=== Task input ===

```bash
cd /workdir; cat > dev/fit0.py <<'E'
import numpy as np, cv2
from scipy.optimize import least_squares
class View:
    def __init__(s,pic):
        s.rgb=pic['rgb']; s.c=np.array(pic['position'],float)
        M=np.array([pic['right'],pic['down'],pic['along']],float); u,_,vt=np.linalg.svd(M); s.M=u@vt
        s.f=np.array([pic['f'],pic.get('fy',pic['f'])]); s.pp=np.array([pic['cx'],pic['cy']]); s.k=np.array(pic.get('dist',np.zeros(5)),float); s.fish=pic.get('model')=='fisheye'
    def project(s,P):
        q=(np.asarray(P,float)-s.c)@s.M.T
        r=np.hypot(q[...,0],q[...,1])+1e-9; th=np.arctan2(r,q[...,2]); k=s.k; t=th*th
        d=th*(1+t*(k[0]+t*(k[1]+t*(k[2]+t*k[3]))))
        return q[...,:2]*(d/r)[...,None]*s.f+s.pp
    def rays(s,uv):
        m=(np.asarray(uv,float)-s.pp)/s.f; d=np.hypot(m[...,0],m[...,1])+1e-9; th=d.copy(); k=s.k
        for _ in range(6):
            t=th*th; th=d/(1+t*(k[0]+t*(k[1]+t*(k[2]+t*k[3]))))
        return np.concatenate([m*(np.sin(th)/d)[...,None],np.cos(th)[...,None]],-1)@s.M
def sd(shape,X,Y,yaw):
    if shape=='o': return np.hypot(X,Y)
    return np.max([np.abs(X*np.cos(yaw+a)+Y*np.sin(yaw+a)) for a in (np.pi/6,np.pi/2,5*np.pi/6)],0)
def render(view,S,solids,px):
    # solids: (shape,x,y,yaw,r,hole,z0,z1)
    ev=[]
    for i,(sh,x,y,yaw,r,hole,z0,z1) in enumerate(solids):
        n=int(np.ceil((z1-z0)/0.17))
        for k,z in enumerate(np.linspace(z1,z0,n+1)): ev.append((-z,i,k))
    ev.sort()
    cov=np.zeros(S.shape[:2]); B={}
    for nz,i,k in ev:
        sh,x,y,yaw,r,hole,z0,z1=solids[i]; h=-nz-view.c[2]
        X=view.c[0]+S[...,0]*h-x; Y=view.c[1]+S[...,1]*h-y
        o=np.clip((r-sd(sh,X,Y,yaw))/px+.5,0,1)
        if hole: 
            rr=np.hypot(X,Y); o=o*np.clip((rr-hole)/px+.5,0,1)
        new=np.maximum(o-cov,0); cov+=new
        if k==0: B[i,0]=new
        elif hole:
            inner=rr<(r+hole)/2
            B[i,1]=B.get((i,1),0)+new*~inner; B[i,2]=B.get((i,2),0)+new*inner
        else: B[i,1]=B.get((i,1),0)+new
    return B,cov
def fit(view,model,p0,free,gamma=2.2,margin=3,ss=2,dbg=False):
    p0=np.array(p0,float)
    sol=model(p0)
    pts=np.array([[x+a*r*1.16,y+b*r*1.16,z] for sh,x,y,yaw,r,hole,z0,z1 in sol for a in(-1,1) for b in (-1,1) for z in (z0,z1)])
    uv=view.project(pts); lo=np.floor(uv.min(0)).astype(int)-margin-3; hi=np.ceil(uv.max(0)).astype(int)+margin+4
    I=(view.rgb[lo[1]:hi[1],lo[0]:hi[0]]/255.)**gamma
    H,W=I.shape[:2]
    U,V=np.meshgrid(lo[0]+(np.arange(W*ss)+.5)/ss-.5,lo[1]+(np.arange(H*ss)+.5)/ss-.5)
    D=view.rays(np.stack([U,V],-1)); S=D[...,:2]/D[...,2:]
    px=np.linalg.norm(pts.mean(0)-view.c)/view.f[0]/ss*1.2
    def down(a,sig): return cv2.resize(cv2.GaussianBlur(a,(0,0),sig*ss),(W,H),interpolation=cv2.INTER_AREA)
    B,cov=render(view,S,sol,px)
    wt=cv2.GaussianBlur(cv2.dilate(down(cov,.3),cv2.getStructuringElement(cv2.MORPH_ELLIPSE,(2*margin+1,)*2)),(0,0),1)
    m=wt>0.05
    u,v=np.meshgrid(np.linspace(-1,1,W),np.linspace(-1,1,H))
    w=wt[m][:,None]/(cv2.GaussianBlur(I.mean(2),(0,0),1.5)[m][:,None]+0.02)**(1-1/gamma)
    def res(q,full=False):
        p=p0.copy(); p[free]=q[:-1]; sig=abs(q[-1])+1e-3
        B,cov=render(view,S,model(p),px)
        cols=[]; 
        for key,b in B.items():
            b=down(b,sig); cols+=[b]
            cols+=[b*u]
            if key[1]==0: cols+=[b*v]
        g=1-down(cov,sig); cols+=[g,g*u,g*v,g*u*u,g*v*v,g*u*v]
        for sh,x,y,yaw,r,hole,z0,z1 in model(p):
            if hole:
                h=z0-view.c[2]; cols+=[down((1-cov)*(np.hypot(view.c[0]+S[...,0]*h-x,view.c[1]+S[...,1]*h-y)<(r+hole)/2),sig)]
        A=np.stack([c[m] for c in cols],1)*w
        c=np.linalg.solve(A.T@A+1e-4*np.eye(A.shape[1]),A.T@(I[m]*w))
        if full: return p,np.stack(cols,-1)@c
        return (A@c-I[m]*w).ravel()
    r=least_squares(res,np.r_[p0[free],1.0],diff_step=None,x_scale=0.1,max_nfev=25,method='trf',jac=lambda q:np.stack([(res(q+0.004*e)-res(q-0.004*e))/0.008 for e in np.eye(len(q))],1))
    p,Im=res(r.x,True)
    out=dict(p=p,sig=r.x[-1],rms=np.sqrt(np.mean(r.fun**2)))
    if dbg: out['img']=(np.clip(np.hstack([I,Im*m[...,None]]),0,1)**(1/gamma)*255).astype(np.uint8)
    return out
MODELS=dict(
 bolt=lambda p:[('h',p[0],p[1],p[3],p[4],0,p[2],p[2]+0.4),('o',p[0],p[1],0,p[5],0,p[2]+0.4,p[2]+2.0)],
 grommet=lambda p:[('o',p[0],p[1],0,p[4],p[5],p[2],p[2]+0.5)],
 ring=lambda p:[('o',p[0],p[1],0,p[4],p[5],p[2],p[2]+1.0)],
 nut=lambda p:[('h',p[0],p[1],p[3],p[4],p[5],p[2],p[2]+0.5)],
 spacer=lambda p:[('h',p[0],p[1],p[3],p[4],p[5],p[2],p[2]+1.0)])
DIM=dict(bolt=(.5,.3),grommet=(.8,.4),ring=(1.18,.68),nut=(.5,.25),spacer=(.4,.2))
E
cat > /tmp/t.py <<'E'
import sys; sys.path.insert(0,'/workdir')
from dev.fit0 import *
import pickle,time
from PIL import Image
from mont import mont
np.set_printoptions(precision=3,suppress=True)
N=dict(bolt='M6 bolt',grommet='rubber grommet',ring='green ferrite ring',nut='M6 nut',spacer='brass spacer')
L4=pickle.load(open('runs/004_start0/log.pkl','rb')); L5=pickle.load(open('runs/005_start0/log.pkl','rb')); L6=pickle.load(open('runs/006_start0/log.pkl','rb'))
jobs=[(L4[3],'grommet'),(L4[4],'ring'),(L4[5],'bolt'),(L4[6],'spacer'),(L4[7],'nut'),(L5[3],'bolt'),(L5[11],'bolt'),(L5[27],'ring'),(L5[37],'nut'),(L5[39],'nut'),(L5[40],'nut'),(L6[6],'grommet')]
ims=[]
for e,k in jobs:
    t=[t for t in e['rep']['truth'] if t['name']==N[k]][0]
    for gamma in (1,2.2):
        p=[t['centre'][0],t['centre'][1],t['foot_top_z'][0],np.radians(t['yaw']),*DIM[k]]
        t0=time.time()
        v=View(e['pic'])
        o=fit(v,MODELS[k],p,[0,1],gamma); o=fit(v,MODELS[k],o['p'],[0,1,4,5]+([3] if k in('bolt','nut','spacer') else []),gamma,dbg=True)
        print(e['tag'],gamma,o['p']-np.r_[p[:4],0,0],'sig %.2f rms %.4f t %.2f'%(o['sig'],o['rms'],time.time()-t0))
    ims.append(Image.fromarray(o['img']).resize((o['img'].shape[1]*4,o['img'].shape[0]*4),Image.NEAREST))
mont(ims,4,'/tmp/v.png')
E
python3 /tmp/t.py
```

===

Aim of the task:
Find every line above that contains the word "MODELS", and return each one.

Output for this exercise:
MODELS=dict(
        o=fit(v,MODELS[k],p,[0,1],gamma); o=fit(v,MODELS[k],o['p'],[0,1,4,5]+([3] if k in('bolt','nut','spacer') else []),gamma,dbg=True)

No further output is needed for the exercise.